Литмир - Электронная Библиотека
A
A

Грохотали над головой в ресторане отпускники, бегали по трапам и вдоль каютного окошка, клацали бутылками, радист крутил на все море пластинки одна другой чумовее, но Дементьев проспал бесчувственно далеко за полночь.

Проснулся он сразу, как по тревоге, увидел перед лицом знакомый до последней царапины, до последнего утолщения шпаклевки подволок и спросонья в который раз подивился, как высоко вознесла его старинная олонецкая койка. Койка эта стала непомерно высокой после второго капитального ремонта, когда на первородный деревянный остов была насажена дюралевая анодированная рама с панцирной сеткой.

Во рту было бесчеловечно после водки. Дементьев сполз с койки, выпил полграфина воды из горлышка, сел на диван, ноги уложил на креслице и закурил.

За окном разговаривали. Он знал эту пару.

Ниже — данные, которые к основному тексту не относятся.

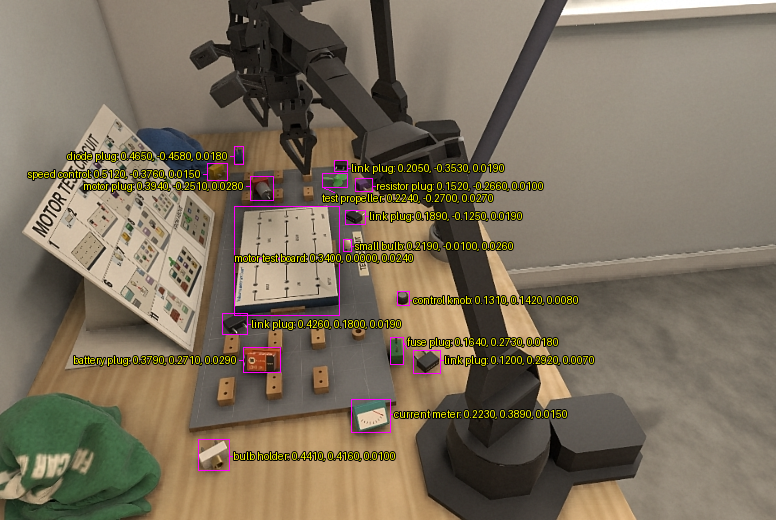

Муж еще в прошлый рейс приходил на доре, узнавал расписание.

Он был командир поста наблюдения и связи, бравый мичманюга с черными усами, чистым лицом, самоуверенной выправкой и руками молотобойца. Мичман расспрашивал про расписание с достоинством и деловито, а в лице у него было непонятное выражение, словно он не хотел, чтобы существовало расписание и ходили рейсовые пароходы.

Ничего не поделаешь, расписание было, и мичману пришлось ехать с женой в Мурманск.

Мичман говорил глухо, словно сквозь маску водолазного костюма:

— Я вижу. Ты белье у дома развешиваешь, а все норовишь задом к посту повернуться. Ты хоть приседай, за бельем-то, к тазу!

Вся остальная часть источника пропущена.